Betsy Leondar-Wright, Lasell College, worked in various roles with Class Action in Boston, MA, to educate activists on cross-class differences. ASA asked Leondar-Wright about her work:
What is the mission of Class Action? Class Action inspires action to end classism and extreme inequality by providing change-makers with tools, training, and inspiration to raise awareness and shift cultural beliefs about social class, build cross-class solidarity, and transform institutions and systems.
Through workshops, organizational consulting, printed and online resources, and public education, Class Action helps individuals develop class awareness and a class lens, explores race and class intersections, addresses class barriers and class privilege, builds bridges across the class divide, and helps institutions become more equitable and promote economic justice.

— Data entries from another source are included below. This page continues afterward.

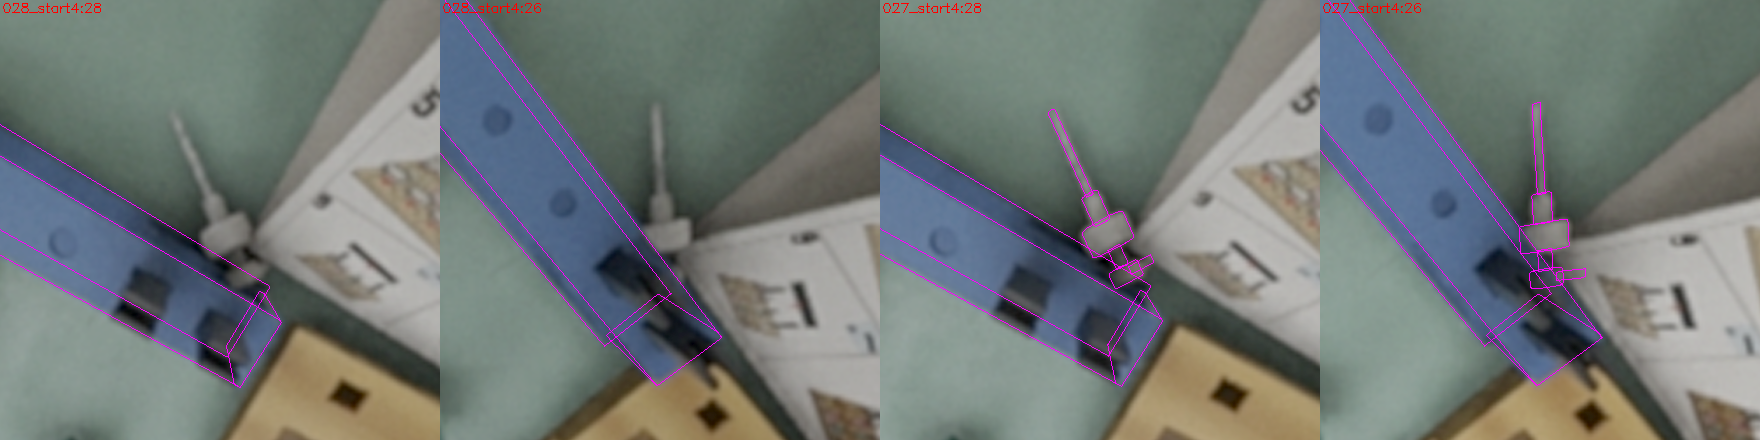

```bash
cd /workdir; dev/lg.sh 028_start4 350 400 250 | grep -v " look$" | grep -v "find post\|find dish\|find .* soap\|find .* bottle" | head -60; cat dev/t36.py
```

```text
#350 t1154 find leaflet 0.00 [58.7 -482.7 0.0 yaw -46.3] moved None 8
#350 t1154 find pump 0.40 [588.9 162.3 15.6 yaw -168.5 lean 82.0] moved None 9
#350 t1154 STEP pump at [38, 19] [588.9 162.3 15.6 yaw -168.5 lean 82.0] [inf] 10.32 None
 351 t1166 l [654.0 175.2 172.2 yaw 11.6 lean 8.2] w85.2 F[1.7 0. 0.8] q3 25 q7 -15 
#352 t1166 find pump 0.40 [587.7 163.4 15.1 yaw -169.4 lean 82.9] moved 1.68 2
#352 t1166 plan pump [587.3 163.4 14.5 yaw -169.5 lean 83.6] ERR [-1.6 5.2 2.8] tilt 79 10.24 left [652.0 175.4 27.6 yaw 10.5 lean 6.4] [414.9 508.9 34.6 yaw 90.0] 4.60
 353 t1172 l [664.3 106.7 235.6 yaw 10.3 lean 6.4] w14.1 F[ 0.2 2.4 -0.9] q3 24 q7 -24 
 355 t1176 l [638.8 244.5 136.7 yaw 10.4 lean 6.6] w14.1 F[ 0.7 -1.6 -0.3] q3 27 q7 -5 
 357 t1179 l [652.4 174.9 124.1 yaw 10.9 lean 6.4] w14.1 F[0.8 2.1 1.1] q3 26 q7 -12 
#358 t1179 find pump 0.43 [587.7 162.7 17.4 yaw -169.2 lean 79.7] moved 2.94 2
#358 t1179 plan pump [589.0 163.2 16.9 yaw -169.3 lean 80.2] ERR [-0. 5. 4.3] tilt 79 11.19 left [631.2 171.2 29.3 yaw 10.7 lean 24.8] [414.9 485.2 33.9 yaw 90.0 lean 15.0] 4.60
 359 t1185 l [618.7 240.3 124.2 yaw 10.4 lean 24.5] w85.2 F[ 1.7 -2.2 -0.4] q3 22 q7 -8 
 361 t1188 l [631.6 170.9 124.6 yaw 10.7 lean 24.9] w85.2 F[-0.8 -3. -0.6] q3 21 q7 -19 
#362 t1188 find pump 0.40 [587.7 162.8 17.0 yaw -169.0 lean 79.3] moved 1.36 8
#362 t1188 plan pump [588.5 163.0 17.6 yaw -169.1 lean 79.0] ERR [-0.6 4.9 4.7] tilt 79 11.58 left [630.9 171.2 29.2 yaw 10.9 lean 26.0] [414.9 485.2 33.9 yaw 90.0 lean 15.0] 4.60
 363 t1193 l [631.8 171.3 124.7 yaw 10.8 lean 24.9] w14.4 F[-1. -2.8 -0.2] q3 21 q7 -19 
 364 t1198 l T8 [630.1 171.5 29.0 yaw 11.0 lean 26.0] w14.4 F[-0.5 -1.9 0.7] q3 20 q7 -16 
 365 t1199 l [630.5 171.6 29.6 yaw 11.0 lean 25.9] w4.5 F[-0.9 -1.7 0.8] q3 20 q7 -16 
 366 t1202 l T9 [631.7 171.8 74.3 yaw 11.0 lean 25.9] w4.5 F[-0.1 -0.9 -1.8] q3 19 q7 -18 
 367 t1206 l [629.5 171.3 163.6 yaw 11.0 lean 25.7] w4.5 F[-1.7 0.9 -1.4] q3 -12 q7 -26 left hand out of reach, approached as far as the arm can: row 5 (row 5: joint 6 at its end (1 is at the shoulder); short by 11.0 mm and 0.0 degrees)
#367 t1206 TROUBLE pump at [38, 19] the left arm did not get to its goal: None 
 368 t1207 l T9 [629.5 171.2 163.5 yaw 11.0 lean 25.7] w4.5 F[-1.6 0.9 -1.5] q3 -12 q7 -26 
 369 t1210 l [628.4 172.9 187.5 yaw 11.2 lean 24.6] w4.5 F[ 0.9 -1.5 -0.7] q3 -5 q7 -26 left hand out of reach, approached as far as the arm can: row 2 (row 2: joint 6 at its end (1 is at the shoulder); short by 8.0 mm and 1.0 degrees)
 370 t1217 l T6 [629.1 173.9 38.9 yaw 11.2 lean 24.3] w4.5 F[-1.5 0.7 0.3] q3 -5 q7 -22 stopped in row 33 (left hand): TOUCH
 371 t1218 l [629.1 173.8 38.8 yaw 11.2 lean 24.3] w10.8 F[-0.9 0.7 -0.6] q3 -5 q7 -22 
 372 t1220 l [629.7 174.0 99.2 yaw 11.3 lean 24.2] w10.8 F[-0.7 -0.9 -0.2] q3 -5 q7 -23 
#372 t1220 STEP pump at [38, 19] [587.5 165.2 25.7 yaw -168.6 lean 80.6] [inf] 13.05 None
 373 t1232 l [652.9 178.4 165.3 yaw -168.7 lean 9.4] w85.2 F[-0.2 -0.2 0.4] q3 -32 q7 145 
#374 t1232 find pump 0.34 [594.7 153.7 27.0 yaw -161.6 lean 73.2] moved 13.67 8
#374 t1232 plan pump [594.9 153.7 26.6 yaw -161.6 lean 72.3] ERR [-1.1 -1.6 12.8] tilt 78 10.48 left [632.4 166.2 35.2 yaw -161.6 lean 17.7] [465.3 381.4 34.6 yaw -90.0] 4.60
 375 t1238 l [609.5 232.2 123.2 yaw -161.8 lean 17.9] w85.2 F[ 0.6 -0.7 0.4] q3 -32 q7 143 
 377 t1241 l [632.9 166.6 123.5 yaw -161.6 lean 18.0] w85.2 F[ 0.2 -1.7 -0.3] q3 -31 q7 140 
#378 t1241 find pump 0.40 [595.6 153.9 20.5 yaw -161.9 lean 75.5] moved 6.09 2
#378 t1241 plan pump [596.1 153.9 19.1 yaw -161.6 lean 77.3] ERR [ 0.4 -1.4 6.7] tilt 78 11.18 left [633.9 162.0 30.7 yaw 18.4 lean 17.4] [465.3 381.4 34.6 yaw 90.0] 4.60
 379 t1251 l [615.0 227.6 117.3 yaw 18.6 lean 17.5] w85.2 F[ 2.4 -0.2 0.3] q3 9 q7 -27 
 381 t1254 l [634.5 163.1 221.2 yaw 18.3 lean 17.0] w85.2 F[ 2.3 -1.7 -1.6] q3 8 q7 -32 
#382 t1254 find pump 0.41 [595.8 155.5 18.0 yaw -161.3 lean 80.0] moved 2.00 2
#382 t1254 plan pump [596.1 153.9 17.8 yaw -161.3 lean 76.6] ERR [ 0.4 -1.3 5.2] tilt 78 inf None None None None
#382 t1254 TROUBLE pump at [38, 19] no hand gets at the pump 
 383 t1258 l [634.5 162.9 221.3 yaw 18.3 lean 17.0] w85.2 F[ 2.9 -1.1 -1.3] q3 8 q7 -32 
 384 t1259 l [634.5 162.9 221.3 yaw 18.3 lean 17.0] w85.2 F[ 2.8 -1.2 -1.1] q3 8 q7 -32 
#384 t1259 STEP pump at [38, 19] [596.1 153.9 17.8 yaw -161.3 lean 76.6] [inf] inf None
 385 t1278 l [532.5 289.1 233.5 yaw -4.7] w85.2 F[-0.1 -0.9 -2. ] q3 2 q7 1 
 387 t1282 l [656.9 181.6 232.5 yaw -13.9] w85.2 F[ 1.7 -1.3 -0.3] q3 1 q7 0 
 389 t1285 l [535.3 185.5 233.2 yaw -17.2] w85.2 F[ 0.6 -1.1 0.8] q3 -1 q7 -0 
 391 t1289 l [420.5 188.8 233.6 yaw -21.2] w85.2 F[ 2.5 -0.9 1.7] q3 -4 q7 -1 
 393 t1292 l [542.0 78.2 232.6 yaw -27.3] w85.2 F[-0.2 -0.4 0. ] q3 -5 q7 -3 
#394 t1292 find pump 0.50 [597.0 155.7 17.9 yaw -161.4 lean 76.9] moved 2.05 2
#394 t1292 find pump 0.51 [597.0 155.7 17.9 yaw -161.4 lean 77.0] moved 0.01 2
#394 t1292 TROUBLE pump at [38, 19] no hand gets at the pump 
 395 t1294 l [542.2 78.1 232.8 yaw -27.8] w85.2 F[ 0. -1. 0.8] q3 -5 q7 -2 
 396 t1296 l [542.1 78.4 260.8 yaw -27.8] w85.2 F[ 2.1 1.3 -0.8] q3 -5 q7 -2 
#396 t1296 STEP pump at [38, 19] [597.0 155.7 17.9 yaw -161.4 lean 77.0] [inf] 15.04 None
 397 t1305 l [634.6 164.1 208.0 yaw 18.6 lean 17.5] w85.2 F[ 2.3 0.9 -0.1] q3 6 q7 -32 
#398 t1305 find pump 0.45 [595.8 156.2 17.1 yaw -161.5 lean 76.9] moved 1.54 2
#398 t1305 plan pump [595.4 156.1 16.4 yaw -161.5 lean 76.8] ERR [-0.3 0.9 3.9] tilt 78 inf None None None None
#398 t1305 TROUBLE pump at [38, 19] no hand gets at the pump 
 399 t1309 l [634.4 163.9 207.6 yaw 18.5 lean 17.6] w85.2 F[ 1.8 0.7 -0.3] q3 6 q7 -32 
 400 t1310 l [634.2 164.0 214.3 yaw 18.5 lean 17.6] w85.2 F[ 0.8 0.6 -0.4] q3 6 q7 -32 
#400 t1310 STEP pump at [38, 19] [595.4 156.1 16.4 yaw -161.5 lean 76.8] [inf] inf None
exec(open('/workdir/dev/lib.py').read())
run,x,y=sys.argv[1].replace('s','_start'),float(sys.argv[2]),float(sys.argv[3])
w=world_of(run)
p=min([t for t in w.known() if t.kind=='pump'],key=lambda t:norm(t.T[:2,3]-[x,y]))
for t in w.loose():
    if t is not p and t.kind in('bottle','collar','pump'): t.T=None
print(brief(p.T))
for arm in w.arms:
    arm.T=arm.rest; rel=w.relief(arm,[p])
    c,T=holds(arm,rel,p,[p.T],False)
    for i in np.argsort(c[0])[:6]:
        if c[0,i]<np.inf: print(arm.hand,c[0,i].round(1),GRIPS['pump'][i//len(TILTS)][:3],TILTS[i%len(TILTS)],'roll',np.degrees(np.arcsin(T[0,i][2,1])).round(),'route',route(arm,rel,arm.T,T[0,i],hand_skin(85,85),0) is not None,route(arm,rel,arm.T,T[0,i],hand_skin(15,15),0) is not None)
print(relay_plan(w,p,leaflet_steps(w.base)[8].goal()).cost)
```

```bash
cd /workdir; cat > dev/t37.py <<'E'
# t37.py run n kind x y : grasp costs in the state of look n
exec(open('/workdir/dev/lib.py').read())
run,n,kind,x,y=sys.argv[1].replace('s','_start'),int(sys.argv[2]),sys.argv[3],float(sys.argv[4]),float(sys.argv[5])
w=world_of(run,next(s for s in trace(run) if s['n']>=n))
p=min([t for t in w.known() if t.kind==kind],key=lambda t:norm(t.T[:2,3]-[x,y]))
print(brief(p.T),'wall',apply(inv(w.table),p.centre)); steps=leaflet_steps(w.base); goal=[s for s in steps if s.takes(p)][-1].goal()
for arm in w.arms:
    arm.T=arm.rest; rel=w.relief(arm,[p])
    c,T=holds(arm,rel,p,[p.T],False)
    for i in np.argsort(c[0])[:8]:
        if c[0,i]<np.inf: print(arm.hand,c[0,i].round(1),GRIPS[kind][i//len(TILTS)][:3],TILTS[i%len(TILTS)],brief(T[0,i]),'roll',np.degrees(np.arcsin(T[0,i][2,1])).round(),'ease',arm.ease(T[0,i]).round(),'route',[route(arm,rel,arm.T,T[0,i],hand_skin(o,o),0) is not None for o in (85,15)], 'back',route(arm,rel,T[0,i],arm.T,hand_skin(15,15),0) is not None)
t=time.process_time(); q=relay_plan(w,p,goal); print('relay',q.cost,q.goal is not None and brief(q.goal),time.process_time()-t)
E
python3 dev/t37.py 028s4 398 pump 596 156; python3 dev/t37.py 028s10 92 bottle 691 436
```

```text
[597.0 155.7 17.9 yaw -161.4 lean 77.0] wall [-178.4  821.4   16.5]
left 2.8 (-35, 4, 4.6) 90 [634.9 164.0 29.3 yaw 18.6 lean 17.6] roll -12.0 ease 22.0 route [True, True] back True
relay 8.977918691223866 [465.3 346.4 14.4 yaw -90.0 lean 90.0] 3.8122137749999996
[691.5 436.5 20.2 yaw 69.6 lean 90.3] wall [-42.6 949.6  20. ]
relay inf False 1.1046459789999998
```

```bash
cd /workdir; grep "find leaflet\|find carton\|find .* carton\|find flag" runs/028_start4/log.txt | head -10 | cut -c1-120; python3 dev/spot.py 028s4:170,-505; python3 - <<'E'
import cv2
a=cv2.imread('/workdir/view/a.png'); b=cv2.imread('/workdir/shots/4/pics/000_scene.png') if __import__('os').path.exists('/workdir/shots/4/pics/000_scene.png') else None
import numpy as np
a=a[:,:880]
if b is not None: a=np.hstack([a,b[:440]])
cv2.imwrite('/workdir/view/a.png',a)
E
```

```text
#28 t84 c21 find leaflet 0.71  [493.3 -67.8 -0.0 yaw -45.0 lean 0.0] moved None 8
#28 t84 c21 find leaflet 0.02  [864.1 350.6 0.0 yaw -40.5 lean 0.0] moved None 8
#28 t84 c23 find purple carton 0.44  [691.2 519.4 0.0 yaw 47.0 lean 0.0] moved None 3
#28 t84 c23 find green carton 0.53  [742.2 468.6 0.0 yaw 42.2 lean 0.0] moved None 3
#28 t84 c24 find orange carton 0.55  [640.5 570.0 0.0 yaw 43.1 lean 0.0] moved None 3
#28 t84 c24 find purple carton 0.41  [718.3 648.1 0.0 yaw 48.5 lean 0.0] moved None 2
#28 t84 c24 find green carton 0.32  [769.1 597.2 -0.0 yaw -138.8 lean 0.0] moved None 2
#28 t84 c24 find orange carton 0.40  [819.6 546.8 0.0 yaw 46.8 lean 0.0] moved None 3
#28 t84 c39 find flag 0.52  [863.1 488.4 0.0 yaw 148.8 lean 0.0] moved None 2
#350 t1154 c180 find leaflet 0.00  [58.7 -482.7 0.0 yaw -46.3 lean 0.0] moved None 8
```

Can you describe your involvement with Class Action? After observing, surveying and interviewing members of 25 varied progressive social justice groups, doing qualitative and quantitative analysis that uncovered numerous correlations between member class and group culture, and writing the book, Missing Class: Strengthening Social Movement Groups by Seeing Class Cultures (Cornell University Press 2014), I went on a national book tour organized by Class Action staff. We developed workshops for activists on understanding and bridging class culture differences and trained 11 other Class Action trainers to lead them, and we did more than 30 workshops in every region of the US, hosted by community foundations, grassroots groups, colleges, religious congregations, activist conferences, etc. We created a Cross-Class Bridge Builder award, and before I went to a major city, we would solicit nominations of local organizations and circulate a ballot to our and their contacts; I presented an award to the winner at one of my open events. Giving the awards led to more class-diversity among the participants, and more networking, so we were not just spotlighting cross-class alliances, we were helping create them. The last stage of the process was to create the website www.activistclasscultures.org, which had 14,000 separate visitors in its first three months.
We consider this project a success. We have heard that the tips and tools we spread through the workshops and website have been used by many organizations to make the wording of their mission statements and websites more accessible, to shift internal power relations, to reduce barriers to participation by working-class and poor people, and to inspire outreach and coalition building.
What sociological knowledge and/or skills did you use? Above all, Pierre Bourdieu’s theories! At heart the research was about taste distinctions and atypical types of cultural capital that have an exclusionary impact within social movements, an under-explored field.
I drew on social movement scholarship to position the groups within movement traditions. Because it was multi-method research, I used every form of research skill I had ever studied, such as ways to test association of nominal variables such as social class trajectory. I used concordance software to track the prevalence of particular terms per 10,000 spoken words in working-class and college-educated-professional activist speech.
How did you connect with Class Action? I was a founding board member. I was on the staff from 2010 to 2015; now I’m just a board member and senior trainer.
Duration of the project? Eight years from first idea to the end of the book tour and the website going live.
Is there anything else you would like to share about this work? Class Action continues to do cutting-edge work on organizational classism, such as obstacles faced by first-generation college students at elite colleges. One new project, Staffing the Mission, is about unfair and fair compensation policies at mission-driven nonprofits.